Pour cette raison, le Corps des gardiens de la révolution islamique, spécialisé dans la guerre asymétrique en environnement maritime, a maintenu l'option de fermer le détroit, à un moment de préoccupation croissante parmi les pays occidentaux et asiatiques concernant de potentielles pénuries d'approvisionnement énergétique.
L'Iran estime que la fermeture du détroit est une tactique militaire géopolitique qui lui coûterait moins au cours de la guerre actuelle, en s'appuyant sur des tactiques peu coûteuses et hautement ambiguës.
Plutôt qu'une fermeture totale du détroit, ce qui pourrait déclencher une guerre généralisée, Téhéran s'appuie sur un mélange d'outils qui rendent la navigation dans le détroit très risquée. Ces outils incluent des mines navales, des vedettes suicides rapides qu'il utilisait autrefois pour cibler des navires dans les eaux territoriales irakiennes près des ports de Bassorah, des drones suicides, et des missiles anti-navires.
De plus, l'Iran a exigé que les navires commerciaux s'abstiennent de soutenir les États-Unis et Israël comme condition pour un passage en sécurité, et il a menacé que pas un seul baril de pétrole ne passera même pour les alliés américains.
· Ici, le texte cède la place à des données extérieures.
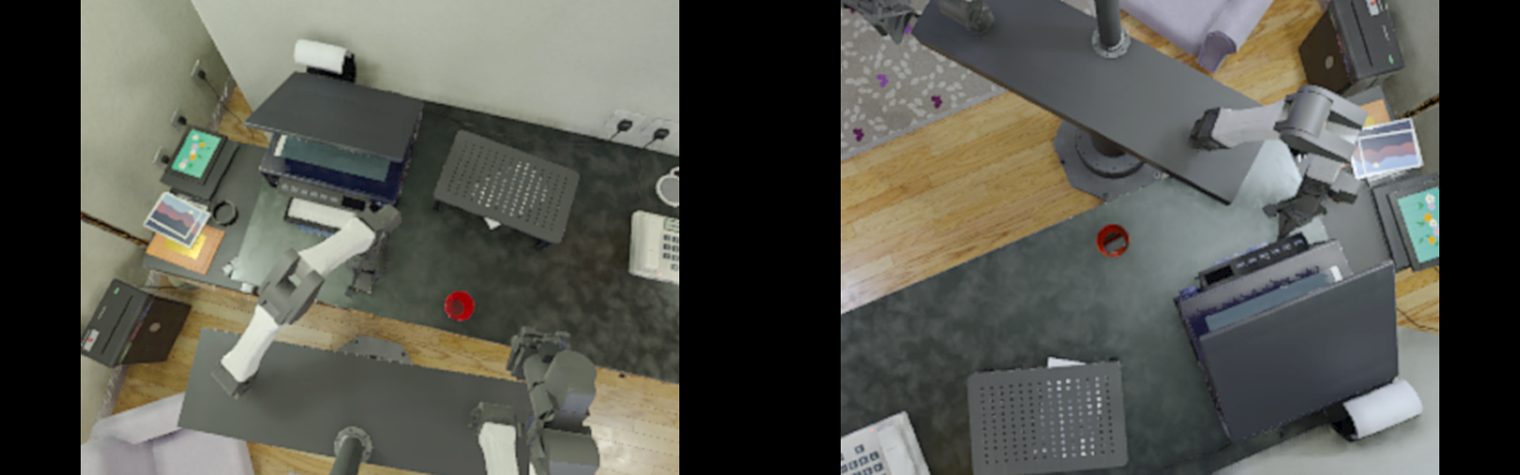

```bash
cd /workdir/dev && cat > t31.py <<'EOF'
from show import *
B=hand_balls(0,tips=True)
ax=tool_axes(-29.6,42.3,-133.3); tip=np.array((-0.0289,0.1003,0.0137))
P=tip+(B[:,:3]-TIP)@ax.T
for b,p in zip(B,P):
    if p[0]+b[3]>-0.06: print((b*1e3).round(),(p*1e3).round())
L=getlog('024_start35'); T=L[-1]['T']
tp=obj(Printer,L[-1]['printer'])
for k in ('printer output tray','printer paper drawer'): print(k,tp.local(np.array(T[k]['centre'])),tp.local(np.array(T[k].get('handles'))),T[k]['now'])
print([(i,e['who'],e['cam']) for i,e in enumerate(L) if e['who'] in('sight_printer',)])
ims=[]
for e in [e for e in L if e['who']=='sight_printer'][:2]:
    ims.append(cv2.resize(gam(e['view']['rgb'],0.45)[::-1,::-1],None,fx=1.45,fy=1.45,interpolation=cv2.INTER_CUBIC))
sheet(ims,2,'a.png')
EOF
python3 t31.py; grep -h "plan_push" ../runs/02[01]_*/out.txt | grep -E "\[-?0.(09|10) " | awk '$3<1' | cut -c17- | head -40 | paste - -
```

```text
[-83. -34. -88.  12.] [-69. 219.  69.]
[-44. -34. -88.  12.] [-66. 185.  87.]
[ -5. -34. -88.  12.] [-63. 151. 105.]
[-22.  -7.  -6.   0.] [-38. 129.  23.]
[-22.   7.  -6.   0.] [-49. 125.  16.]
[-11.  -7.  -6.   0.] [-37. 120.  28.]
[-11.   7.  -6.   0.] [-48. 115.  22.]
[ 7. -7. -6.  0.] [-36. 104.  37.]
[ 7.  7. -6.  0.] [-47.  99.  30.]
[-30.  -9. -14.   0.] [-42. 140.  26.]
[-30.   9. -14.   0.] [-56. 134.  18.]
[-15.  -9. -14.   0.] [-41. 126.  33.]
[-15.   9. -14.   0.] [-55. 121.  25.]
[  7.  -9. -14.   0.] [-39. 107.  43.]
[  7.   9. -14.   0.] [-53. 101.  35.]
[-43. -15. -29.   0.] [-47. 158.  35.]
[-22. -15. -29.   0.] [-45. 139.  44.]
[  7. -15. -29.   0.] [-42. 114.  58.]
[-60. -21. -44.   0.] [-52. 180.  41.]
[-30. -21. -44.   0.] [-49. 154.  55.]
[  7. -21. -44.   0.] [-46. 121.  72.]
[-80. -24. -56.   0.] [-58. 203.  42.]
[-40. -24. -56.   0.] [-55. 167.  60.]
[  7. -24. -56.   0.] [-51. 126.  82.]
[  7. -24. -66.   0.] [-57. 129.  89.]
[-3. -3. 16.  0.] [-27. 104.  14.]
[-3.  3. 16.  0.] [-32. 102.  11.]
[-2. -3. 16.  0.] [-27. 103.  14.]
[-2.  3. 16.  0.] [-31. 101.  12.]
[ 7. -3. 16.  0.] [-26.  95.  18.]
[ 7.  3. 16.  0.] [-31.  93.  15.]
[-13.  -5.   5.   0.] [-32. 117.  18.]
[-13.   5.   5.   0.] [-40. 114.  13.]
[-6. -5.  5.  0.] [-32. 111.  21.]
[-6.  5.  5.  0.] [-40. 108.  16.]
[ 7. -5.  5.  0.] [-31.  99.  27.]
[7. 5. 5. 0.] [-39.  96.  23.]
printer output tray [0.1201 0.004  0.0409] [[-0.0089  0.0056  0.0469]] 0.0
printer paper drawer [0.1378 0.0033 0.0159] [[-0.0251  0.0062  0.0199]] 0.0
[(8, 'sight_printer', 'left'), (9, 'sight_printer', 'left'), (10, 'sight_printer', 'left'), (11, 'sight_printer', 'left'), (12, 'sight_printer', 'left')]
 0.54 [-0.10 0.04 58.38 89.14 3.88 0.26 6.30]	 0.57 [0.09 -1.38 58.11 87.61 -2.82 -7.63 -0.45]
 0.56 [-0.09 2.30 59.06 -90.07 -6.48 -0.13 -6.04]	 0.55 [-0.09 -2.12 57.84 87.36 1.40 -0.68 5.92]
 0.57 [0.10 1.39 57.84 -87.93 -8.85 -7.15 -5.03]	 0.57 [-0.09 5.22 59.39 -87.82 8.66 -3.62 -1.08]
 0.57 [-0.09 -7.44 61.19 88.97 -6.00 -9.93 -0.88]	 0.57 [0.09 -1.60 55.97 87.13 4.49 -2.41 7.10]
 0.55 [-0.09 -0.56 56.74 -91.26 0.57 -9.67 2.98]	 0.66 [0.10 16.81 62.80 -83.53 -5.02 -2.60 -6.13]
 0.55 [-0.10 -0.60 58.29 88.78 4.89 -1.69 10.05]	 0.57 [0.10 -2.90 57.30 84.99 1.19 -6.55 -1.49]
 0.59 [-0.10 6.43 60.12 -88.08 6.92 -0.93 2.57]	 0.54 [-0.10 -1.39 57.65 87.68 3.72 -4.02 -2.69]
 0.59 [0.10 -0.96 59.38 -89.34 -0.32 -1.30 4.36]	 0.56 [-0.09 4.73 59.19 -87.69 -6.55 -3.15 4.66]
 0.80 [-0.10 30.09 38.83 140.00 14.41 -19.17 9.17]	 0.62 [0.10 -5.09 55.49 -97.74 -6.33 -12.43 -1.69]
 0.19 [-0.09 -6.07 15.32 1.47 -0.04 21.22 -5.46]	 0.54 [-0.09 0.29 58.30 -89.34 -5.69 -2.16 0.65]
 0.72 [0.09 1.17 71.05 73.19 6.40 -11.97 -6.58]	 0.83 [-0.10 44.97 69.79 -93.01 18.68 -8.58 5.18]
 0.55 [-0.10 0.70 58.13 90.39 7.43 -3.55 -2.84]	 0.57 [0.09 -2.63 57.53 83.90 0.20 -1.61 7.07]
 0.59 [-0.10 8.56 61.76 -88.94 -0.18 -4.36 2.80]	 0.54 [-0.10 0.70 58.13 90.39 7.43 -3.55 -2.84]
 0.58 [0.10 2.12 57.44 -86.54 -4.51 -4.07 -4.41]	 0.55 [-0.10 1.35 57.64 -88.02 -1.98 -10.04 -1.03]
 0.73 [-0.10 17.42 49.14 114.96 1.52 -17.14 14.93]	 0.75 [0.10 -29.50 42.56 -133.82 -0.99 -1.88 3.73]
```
Avec cette approche, l'Iran cherche à imposer une nouvelle équation stratégique basée sur le principe de contrôle sans fermeture. Cela signifie garder le détroit partiellement ouvert tout en maintenant la capacité constante de menacer ou perturber celui-ci chaque fois que nécessaire. Les dirigeants du Corps des gardiens de la révolution islamique ont clairement énoncé cette équation en déclarant que les navires doivent obtenir l'autorisation iranienne pour traverser le détroit, ou risquer d'être ciblés.
Les croyances, tactiques, et objectifs de l'Iran concernant le détroit d'Ormuz ne produiront pas nécessairement un avantage décisif ou une victoire. La tendance vers la fermeture du détroit a déjà poussé l'armée américaine à lancer des attaques contre les capacités navales iraniennes stationnées dans la région. Selon Donald Trump, ces frappes ont réussi à éliminer la marine iranienne, ce qui constitue l'une des premières grandes pertes de la structure défensive maritime de l'Iran en raison de son insistance sur la stratégie de contrôle et de fermeture.
En même temps, la fermeture s'est transformée en un moment de confrontation entre l'Iran et les acteurs arabes, régionaux, et occidentaux, au moment où Téhéran semble avoir plus besoin d'une voie diplomatique pour mettre fin à la guerre. Ce développement augmente le coût du conflit pour l'Iran, qui ne se limitera plus aux États-Unis et à l'Iran, mais a rapidement évolué en une crise internationale.
Les pays de l'Union européenne, ainsi que la Chine, le Japon et la Corée du Sud, ne laisseront probablement pas une perturbation prolongée des chaînes d'approvisionnement mondiales. Cela soulève la possibilité que l'internationalisation de la gestion du détroit d'Hormuz après la guerre pourrait devenir un sujet clé dans les négociations avec l'Iran. Si l'Iran accepte un tel arrangement et offre des garanties qu'il ne répètera pas ce qu'il a fait sur le marché énergétique, cela constituerait une deuxième grande perte, bien que cela pourrait aussi ouvrir la voie à Téhéran pour reconstruire ses relations internationales. Sinon, l'Iran devrait se préparer à la possibilité d'une guerre mondiale qui pourrait ne pas tarder à éclater, puisque les grandes puissances ne toléreront pas de rester à la merci de l'Iran.